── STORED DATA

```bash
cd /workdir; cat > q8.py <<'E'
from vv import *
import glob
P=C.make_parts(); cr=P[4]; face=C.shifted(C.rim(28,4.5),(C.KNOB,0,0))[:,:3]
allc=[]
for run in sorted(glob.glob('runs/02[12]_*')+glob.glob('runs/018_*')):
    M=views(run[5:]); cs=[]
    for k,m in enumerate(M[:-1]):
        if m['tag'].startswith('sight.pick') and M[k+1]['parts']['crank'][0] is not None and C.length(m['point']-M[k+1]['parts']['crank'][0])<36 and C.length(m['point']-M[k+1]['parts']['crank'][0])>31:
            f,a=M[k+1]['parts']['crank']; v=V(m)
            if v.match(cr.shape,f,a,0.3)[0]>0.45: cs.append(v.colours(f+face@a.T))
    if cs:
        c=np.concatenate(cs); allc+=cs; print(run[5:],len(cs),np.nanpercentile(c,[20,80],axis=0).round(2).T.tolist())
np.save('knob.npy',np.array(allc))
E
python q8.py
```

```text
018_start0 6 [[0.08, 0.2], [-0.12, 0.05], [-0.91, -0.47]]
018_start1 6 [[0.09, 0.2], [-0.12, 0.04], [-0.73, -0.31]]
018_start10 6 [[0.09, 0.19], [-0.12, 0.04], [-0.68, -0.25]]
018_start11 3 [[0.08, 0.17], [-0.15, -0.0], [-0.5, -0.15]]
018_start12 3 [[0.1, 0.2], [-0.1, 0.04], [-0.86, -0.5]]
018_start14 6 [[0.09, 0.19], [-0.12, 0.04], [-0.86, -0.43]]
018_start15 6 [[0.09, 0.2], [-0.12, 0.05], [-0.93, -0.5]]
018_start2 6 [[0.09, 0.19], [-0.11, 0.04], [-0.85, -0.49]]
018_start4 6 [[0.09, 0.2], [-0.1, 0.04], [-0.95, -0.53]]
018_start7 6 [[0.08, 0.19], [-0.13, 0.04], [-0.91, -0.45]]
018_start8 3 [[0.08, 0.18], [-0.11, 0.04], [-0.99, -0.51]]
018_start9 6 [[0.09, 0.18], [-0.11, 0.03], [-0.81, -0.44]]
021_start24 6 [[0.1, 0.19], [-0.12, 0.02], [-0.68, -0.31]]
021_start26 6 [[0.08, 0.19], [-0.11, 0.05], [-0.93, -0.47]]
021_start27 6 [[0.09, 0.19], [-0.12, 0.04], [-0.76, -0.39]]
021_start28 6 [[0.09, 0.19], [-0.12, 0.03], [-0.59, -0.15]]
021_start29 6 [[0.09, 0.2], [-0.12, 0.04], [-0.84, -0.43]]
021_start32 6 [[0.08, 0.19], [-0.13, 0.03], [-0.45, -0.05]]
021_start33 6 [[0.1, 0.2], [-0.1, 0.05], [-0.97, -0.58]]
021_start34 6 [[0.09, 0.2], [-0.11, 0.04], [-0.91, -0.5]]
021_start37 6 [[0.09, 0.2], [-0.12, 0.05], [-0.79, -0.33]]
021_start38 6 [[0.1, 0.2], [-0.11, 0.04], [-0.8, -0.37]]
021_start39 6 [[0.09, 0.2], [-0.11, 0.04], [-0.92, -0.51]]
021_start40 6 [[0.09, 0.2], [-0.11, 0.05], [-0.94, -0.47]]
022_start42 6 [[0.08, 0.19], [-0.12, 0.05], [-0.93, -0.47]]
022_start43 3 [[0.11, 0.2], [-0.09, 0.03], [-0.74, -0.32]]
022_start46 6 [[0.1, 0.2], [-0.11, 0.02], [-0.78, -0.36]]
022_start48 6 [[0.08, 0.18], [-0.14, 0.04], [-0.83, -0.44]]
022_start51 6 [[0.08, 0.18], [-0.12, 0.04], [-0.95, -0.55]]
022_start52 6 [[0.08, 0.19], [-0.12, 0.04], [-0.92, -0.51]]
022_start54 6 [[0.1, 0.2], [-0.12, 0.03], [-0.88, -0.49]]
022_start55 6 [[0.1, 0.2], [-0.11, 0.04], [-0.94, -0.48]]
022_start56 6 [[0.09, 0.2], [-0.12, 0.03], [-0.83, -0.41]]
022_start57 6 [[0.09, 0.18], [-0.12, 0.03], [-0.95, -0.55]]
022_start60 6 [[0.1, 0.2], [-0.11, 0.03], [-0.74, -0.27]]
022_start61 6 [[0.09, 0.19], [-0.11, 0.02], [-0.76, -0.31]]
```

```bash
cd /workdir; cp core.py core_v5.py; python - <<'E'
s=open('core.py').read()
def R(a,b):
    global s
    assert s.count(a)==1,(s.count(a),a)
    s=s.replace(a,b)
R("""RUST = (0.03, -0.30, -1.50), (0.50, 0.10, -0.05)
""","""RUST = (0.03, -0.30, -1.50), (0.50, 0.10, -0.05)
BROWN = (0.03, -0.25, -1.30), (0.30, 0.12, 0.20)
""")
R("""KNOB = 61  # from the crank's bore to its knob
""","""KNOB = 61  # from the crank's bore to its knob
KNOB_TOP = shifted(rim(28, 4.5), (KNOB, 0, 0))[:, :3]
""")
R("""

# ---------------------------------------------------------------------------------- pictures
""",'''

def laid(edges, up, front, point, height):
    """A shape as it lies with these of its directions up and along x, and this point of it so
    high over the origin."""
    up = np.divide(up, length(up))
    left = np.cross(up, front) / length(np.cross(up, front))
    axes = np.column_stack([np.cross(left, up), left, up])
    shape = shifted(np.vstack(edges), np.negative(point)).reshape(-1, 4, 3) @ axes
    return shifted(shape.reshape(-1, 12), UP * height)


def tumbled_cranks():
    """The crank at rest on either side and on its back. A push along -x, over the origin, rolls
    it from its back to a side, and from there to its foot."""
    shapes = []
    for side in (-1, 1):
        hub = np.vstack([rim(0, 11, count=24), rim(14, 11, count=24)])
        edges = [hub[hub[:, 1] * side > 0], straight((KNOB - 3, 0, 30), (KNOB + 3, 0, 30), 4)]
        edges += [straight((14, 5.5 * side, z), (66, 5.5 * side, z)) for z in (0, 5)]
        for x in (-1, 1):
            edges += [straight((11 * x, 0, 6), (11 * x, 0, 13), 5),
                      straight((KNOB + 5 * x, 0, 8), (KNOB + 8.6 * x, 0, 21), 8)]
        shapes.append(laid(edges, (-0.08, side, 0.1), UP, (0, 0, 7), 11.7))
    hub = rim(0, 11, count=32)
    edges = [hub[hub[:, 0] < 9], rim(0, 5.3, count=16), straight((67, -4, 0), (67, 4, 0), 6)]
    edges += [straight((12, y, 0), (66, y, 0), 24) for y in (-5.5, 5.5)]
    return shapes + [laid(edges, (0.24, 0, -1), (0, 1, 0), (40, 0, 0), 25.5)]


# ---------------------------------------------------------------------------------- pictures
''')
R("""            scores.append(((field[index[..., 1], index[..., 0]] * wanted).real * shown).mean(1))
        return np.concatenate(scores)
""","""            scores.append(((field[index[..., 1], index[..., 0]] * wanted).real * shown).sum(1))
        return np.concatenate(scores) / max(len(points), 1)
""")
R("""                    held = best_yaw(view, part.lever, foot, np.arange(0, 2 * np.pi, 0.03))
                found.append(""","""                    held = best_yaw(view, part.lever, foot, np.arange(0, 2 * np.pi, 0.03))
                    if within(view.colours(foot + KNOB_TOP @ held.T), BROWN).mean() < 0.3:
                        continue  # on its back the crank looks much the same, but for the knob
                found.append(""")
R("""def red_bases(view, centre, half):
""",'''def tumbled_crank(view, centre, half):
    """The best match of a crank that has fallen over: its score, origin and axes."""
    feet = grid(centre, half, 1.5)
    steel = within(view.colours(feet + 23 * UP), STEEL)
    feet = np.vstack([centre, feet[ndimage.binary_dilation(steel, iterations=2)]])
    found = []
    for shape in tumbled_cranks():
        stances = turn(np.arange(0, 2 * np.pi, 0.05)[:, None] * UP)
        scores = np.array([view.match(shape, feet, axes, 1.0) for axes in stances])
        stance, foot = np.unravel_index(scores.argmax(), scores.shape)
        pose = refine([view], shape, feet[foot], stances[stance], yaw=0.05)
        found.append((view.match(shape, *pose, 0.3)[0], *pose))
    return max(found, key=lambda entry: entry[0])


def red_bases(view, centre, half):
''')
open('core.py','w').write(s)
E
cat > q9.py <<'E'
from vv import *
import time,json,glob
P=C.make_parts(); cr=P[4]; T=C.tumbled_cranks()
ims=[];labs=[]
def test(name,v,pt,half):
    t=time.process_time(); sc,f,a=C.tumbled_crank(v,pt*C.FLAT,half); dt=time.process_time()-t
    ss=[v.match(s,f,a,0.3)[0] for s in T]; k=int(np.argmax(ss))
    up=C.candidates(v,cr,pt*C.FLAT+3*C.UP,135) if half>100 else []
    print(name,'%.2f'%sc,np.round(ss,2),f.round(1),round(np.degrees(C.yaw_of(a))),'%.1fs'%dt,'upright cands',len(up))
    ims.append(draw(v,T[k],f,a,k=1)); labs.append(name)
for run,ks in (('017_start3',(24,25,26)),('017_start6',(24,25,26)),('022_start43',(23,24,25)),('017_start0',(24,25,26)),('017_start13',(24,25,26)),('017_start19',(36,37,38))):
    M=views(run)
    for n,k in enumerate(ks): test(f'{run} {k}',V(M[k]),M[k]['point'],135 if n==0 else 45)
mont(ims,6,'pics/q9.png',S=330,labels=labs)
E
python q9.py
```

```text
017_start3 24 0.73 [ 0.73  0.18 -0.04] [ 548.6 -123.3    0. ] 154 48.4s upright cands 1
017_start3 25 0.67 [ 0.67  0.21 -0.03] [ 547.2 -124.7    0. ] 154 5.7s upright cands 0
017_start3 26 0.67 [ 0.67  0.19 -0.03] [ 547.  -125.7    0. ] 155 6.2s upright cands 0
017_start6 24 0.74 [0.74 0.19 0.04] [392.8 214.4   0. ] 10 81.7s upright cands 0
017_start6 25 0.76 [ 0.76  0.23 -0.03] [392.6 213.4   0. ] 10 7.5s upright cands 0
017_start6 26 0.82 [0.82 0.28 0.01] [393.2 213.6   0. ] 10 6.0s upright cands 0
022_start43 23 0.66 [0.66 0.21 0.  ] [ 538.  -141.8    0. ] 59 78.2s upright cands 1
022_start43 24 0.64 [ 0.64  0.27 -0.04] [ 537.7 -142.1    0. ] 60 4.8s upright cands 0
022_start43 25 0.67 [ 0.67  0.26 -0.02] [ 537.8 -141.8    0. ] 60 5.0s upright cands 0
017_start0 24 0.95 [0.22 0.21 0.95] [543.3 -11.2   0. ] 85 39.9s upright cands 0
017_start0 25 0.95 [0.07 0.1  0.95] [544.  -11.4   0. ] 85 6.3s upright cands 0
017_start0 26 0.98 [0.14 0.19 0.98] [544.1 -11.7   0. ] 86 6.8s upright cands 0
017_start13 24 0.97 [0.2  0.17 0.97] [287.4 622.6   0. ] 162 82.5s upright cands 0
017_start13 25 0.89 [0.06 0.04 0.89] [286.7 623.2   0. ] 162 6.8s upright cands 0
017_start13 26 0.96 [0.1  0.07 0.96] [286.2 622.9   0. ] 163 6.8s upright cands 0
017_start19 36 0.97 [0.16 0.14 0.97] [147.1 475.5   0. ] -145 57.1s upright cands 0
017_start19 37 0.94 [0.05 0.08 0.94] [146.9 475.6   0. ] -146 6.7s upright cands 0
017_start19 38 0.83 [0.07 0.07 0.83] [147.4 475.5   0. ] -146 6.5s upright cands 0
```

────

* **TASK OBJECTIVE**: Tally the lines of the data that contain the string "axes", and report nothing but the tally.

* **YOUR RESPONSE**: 4